No tiene cómo desprenderse del desasosiego que aquellas nubes del horizonte le producen y se vuelve para mirarlas otra vez mientras piensa: “estas tormentas atacan por mangas y tal vez le toque a otro y no a mí”.

Porque ahora ya no tiene dudas, las nubes se vienen, se vienen...

Entre tanto en el día de ayer su esposa Polonia y sus hijas han estado en “Los Prados”. Han visto el trigo, esbelto, magnífico, con su afamado color oro...
Y en la casilla ubicada en el campo  sus hijos Atilio y Roberto y su nieto Pablo Cárcano,  preparan y controlan el trabajo por venir.

Cuando los indios de Pincén maloqueaban  esta zona, atacaban por la misma dirección que hoy ocupa la tormenta.
Caían aquellos bárbaros con  alaridos rugientes y depredaban todo, prendían fuego a las poblaciones, secuestraban a las mujeres, se llevaban las haciendas, y dejaban  tras su paso  muerte y desolación.

De pronto la atmósfera se pone serenita, con una quietud siniestra y un silencio total se apodera íntegramente del campo. Los pájaros lo cruzan a la carrera buscando el amparo de sus nidos y el aroma del aire llega con el olor de la lluvia sobre la tierra.
-¡No hay nada que hacerle –dice por fin don Félix- es  tormenta de piedra!
Y fue piedra. Aquella cosecha que prometía ser antológica y a la que se esperaba con las palmas abiertas como si fuera un maná, en minutos se convirtió en nada, como si un malón de mil lanzas cayera sobre “Los Prados”.

-De paso –comentaba  Atilio Picone- la piedra golpeó también al maíz y al girasol que aún eran chicos.

-En casa –decía una de las hijas,  María Ester- nadie se animaba a hablarle a papá, sentado como estaba en su sillón  y encerrado en un silencio que a todos nos daba miedo. Recién a la tardecita se puso en movimiento.
-A la tardecita –prosiguió Atilio- papá nos vino a buscar a la casilla.
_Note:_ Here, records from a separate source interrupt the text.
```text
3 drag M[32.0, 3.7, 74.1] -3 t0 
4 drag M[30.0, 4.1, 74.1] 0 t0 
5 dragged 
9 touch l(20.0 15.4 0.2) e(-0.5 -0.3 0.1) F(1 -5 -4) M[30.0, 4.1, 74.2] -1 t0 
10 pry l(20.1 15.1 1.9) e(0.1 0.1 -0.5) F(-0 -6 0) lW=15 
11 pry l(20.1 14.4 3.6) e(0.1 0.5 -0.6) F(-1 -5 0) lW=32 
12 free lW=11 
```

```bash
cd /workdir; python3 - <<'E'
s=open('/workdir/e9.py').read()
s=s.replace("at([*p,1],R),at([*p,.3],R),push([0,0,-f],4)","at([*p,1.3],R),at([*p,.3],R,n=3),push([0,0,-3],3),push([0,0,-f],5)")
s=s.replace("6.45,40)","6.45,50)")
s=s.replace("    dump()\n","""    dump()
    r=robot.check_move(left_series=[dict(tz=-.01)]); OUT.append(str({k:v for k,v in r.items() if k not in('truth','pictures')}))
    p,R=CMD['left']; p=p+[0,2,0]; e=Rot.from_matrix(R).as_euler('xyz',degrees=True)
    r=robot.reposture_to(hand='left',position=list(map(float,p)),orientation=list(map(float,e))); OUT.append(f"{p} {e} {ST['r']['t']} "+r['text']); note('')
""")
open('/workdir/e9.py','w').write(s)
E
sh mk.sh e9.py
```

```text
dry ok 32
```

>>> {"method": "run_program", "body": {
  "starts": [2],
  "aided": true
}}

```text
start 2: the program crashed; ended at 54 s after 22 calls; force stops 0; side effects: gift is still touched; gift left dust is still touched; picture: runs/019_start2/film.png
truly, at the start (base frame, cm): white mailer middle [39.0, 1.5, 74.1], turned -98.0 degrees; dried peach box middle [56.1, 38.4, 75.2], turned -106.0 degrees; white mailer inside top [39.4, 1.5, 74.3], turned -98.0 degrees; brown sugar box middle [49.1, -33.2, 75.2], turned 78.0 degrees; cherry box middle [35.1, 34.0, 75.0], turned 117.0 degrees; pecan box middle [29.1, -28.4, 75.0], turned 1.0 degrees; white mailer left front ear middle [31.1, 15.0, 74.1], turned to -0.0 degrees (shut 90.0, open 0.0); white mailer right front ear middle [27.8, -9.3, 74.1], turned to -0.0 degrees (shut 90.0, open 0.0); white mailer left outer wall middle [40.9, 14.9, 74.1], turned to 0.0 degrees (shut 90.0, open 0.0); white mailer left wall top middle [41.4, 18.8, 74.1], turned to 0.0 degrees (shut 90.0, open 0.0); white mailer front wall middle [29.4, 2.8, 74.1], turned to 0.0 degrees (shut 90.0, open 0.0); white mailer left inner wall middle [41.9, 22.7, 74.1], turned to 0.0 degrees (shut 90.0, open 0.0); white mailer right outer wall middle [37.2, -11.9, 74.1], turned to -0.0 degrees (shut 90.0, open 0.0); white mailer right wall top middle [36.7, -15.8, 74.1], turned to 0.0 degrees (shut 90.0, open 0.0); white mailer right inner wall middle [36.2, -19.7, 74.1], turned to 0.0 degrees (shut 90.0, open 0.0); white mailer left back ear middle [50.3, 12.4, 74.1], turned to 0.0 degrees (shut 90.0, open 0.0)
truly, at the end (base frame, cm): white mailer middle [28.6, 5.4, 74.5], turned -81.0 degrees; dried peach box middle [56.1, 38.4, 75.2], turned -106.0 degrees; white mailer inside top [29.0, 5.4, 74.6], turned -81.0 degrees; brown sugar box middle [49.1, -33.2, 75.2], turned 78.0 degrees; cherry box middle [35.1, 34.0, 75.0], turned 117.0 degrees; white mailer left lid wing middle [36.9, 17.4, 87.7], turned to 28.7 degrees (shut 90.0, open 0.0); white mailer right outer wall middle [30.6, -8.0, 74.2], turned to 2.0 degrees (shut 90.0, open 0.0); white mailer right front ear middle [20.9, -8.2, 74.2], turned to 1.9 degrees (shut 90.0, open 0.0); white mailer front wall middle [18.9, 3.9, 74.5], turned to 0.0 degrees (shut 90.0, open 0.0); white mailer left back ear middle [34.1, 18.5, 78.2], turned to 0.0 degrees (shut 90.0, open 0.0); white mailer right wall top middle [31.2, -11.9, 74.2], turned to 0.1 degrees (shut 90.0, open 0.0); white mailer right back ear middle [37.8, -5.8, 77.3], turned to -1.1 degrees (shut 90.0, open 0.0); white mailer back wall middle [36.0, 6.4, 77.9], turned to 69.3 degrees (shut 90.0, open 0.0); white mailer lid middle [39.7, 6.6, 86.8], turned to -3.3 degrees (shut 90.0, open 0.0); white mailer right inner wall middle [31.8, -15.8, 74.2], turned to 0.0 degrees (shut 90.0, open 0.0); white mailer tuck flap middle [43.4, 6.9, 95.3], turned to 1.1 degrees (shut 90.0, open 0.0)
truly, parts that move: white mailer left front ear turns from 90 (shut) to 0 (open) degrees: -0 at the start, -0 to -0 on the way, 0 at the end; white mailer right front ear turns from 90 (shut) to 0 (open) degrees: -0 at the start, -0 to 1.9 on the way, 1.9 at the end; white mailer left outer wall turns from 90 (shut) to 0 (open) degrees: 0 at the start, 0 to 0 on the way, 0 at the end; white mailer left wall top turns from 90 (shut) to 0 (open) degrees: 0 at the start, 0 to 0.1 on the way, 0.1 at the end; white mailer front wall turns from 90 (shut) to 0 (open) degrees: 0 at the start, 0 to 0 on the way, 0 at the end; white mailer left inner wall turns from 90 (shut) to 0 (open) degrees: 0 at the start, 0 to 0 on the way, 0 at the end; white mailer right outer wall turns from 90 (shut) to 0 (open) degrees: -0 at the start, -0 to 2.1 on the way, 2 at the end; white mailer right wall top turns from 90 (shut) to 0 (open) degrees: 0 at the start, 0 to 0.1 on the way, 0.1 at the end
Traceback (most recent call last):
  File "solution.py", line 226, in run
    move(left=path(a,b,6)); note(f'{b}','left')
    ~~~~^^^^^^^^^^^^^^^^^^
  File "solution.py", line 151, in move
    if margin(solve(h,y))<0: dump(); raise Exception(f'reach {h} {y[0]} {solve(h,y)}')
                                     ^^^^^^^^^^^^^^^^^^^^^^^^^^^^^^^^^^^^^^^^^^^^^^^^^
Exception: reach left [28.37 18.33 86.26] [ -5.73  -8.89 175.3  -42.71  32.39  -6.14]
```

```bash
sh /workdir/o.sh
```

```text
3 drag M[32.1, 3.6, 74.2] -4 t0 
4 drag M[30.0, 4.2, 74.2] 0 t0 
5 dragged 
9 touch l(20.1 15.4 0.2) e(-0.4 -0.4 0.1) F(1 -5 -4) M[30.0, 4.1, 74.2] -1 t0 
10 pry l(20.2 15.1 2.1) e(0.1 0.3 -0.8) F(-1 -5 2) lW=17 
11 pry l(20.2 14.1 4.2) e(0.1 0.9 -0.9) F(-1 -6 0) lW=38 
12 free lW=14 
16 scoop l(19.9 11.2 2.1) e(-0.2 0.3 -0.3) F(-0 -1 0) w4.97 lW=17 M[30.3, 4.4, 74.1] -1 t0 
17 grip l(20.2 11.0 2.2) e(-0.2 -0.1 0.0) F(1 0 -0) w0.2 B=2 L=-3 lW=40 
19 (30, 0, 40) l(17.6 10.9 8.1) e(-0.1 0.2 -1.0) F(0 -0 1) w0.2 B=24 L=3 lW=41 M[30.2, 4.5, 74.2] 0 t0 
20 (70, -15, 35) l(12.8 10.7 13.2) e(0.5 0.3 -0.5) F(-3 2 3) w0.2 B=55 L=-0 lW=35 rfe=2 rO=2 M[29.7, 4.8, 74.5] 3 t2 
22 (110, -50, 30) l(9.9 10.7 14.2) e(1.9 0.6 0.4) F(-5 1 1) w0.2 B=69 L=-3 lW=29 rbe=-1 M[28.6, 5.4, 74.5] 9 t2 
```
Cuando pasamos por la estación de trenes  vimos la destrucción  que la piedra había hecho en los montes de los alrededores, donde había un colchón de hojas y de  ramas rotas.
Pero lo que más me llamó la atención –finalizó Atilio-   es que  papá no emitió  ni una sola maldición, ni una sola mala palabra ¡ni en aquel momento ni nunca!

Es que don Félix no conocía de lamentaciones;  no le gustaba llorar sobre la leche vertida y entonces no sacaba de su intimidad  ni un gramo de  insultos. ¿Para qué?
Nacido en Sicilia, Italia, en 1886, viajó solo a la Argentina cuando contaba con trece años de edad para reunirse con su hermano Vicente y formar parte de esa legión de inmigrantes que vino al país para dejar los más diversos ejemplos y que hoy los recordamos con pena porque no somos capaces de emularlos.
En la ciudad de Rojas conoció a Polonia Basualdo, que fue su esposa y madre de catorce hijos.
Le gustó cultivar amistades y fue frecuente que en su casa hubiera invitados a comer.
Como muchos inmigrantes  careció de títulos universitarios, careció de ilustración formal, pero derrochó sabiduría intuitiva, y los únicos títulos que pudo exhibir fueron los conseguidos al calor, al frío y a los vientos del campo, que resultaron tan válidos como aquellos otros.
Seguramente aquella tormenta del año 1950 que en el recuerdo familiar quedó “como la vez que la pedrada privó a Don Félix de una gran cosecha”  (y que siempre se describió con aires de tragedia),  le haya provocado trastornos económicos; sin embargo,  mientras las nubes derramaban sus temibles piedras él ya estaba urdiendo la próxima campaña porque ni por un momento dejó de pensar en lo que sabía hacer y que tanta  pasión le despertaba: sembrar,  sembrar, sembrar.